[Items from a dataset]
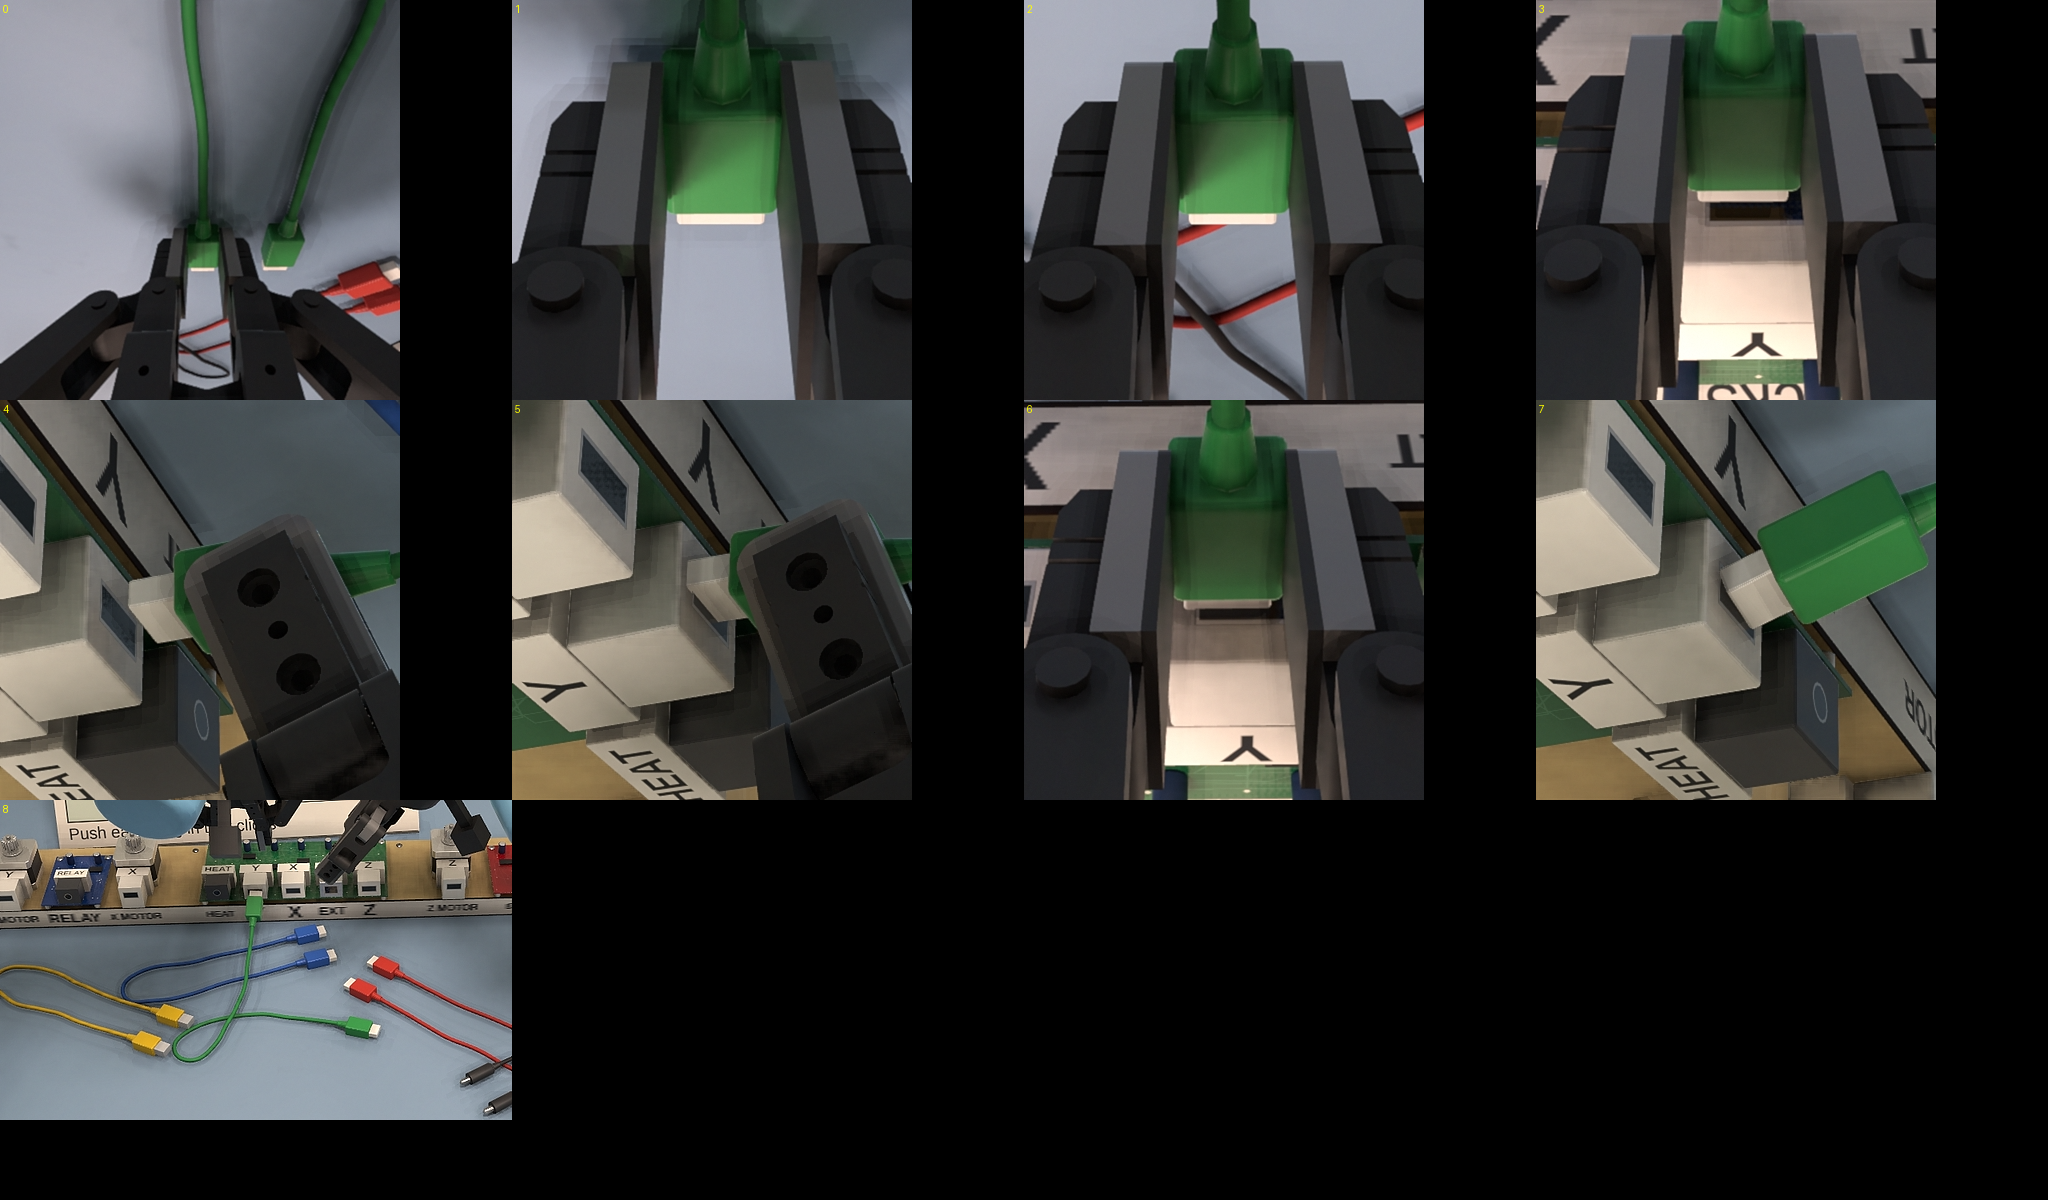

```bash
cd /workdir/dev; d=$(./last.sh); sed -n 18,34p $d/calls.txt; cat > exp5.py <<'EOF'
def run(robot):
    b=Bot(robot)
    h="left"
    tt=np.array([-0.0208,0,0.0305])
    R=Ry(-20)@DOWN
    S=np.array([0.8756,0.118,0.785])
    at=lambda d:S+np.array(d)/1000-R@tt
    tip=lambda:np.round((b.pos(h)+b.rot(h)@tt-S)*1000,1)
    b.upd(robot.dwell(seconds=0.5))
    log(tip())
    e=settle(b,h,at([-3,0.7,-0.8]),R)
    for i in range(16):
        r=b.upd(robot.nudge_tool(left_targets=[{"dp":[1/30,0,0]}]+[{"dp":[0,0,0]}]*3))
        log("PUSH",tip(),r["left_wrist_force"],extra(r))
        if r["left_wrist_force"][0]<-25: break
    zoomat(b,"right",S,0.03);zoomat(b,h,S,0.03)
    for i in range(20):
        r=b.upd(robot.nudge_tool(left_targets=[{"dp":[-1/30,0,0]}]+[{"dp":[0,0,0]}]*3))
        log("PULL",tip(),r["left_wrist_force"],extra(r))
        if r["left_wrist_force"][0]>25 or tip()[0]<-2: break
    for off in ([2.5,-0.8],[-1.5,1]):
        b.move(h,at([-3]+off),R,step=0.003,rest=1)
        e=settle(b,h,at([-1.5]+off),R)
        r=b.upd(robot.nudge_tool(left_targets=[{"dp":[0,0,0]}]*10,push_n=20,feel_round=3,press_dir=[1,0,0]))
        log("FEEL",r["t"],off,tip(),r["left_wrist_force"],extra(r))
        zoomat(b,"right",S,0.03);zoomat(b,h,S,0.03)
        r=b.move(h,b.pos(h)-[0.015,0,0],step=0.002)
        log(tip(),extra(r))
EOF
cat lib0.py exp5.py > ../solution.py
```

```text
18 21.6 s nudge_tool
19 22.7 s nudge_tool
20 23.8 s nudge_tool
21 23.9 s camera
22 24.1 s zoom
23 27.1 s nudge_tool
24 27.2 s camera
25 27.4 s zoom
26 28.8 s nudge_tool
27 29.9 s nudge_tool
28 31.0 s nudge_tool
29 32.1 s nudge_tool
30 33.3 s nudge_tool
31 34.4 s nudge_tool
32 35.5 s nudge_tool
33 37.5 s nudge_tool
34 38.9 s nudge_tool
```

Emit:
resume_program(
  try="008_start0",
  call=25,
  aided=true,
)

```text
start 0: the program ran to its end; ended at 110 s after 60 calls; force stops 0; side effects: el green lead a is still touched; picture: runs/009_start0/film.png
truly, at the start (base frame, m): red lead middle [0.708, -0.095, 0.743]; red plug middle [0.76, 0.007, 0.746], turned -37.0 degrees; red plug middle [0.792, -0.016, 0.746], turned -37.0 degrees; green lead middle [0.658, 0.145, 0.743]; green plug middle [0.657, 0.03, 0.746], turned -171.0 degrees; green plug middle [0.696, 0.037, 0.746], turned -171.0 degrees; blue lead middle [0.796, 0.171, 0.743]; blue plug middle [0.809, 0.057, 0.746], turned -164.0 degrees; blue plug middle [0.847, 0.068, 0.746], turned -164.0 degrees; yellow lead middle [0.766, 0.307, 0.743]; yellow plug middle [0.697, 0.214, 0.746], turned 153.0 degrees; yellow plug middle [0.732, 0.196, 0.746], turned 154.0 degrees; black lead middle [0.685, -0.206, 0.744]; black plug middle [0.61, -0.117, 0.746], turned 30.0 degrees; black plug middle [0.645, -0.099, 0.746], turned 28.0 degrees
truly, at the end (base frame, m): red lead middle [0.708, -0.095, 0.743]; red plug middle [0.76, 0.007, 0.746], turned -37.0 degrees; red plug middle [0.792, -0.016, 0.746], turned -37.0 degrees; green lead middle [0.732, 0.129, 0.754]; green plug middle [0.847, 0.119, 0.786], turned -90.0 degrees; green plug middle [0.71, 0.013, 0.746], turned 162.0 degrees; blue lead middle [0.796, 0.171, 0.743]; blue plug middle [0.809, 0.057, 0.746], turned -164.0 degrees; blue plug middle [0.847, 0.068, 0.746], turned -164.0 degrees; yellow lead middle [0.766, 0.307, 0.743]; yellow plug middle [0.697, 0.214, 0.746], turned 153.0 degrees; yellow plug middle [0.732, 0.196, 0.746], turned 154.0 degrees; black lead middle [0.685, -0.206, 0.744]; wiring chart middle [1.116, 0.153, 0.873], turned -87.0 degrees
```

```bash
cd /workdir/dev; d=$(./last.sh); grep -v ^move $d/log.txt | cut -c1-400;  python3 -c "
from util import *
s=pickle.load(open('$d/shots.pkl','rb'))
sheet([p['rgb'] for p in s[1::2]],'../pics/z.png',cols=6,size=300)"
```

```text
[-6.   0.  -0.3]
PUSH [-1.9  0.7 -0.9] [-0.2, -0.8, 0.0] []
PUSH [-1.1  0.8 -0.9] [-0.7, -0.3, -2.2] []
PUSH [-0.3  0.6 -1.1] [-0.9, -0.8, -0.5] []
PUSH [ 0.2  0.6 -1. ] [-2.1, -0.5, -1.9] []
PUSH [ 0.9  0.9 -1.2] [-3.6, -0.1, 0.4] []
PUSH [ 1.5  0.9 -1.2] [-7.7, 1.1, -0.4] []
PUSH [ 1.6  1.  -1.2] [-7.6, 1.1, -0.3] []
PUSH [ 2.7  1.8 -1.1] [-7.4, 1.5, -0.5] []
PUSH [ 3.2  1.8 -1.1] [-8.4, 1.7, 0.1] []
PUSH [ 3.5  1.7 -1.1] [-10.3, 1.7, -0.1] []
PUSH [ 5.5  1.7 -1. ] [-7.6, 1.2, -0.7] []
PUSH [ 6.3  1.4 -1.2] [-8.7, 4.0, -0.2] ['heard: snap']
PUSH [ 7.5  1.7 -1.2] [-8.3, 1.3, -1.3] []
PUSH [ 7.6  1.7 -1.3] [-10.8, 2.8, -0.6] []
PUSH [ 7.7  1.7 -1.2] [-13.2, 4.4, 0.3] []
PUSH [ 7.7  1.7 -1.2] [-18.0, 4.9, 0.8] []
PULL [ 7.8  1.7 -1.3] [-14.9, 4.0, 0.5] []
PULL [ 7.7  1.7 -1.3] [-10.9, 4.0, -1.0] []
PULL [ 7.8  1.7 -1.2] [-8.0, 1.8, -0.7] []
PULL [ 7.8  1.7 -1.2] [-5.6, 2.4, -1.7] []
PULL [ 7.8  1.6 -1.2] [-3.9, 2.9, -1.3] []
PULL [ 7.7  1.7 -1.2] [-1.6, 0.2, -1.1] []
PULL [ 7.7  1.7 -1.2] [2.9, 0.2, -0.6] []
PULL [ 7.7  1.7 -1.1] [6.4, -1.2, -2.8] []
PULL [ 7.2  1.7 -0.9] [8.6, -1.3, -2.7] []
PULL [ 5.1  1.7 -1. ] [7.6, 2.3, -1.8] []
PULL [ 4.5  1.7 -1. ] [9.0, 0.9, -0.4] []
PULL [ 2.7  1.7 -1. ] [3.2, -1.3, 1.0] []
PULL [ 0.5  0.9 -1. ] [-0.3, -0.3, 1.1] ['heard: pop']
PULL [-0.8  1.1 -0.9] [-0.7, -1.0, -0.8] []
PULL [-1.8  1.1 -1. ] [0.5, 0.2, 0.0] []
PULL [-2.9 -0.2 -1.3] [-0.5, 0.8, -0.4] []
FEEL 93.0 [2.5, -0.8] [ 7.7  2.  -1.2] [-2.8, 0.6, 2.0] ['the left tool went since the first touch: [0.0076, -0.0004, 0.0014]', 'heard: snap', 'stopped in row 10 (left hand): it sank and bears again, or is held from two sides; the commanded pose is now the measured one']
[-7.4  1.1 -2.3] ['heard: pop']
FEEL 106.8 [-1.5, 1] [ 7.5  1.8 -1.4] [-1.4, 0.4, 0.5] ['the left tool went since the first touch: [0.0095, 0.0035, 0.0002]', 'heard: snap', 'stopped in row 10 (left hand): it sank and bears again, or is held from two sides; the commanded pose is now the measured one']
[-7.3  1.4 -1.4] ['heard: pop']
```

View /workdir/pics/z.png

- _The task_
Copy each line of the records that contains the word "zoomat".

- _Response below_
    zoomat(b,"right",S,0.03);zoomat(b,h,S,0.03)
        zoomat(b,"right",S,0.03);zoomat(b,h,S,0.03)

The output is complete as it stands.